More importantly, DHCR does not argue — let alone establish — that the facts garnered during the second inspection provided a rational basis for overruling its prior decision and ignoring prior precedent. It is undisputed that the original DHCR inspection found defects relating to water seepage in only 10 apartments in a building containing 108 apartments. As indicated, DHCR initially found this insufficient to deny the entire MCI, as the condition was limited to a relatively few apartments and thus did not negate the fact that the work was comprehensive. The second DHCR inspection, which took place six years later, found even less damage relating to water seepage in only six apartments. It defies logic and common sense to: (1) initially find that “a limited number of tenants (in this case, 10 out of a total of 108)” that may be experiencing problems with the work is not sufficient to warrant a denial of the MCI rent increase; and (2) then render an opposite conclusion when conditions actually improve. Agency action must always be rational and decision making that is typified by erratic and unexplained changes in analysis is the antithesis of that standard and undermines the agency’s rationale (see Matter of Charles A. Field Delivery Serv., 66 NY2d at 517).
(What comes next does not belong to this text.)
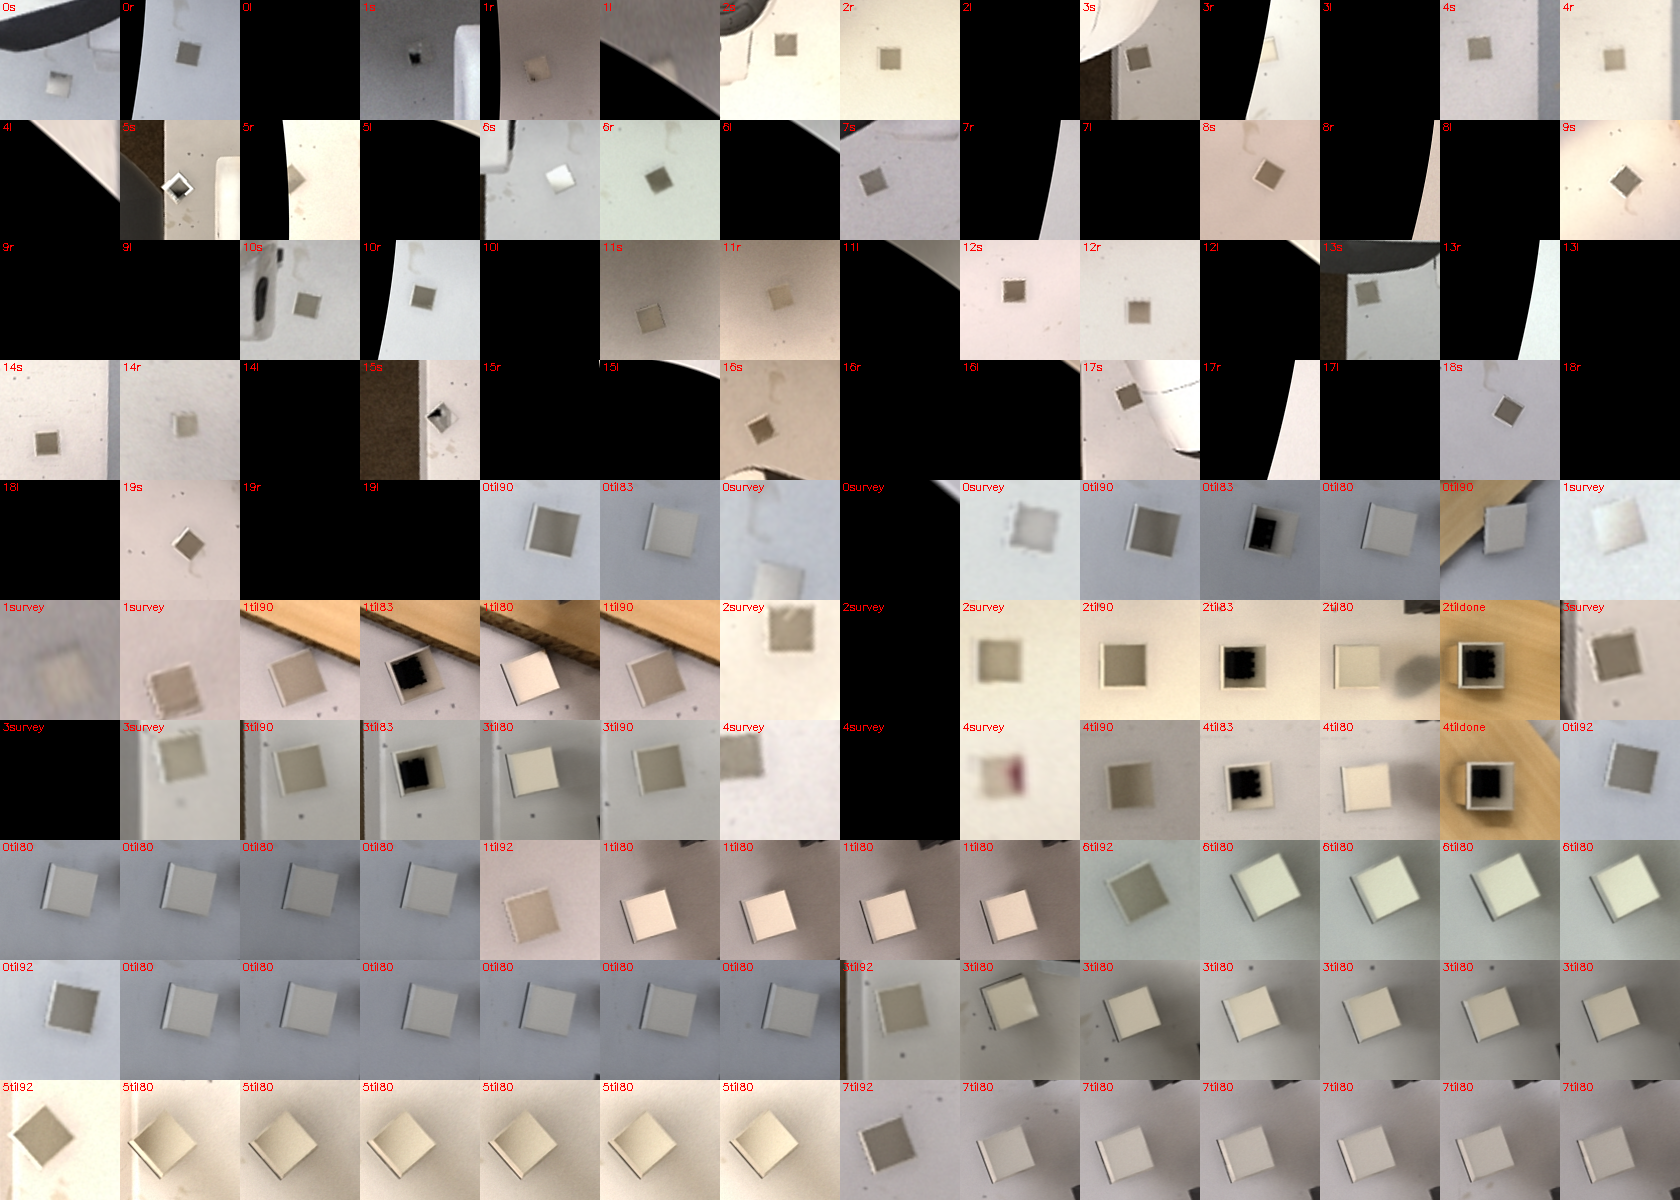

Finally, contrary to DHCR’s contention, the Court of Appeals’ recent pronouncement in Terrace Ct. does not mandate a different result. In Terrace Ct., the owner of a building containing 91 residential apartments, 37 of which were rent-regulated, spent approximately $1.2 million to upgrade the building. The project involved pointing work and the replacement of masonry, lintels and parapets. In September 2005, approximately 16 months after submission of the MCI application, a DHCR inspector and a *166Terrace Court employee inspected five allegedly damaged apartments. Each of these residences had walls in various states of disrepair and exhibited staining, discoloration, blistering or cracking. Actual moisture was detected in two of the apartments. The Court of Appeals held that DHCR not only had the authority to grant a MCI increase while at the same time permanently exempting particular apartments from the obligation to pay additional rent, but that the circumstances of the case warranted such determination (18 NY3d at 450).

In this case, however, the determination to revoke the prior grant of a MCI increase with regard to the unaffected apartments (thereby denying the exterior MCI rent increase in its entirety), was arbitrary and capricious because DHCR neither indicated a reason for its drastic penalty nor adhered to prior rulings in similar cases where, as in Terrace Ct., only a few units were affected.

Accordingly, the judgment of the Supreme Court, New York County (Eileen A. Rakower, J.), entered January 10, 2012, granting the petition to annul a determination of respondent DHCR, dated June 30, 2011, which reduced a Major Capital Improvement rent increase that had previously been granted to petitioner building owner and ordered a refund of any excess rent collected from the tenants, and remanding the matter to DHCR for further proceedings, should be affirmed, without costs.

Tom, J.E, Andrias and DeGrasse, JJ., concur.

Judgment, Supreme Court, New York County, entered January 10, 2012, affirmed, without costs.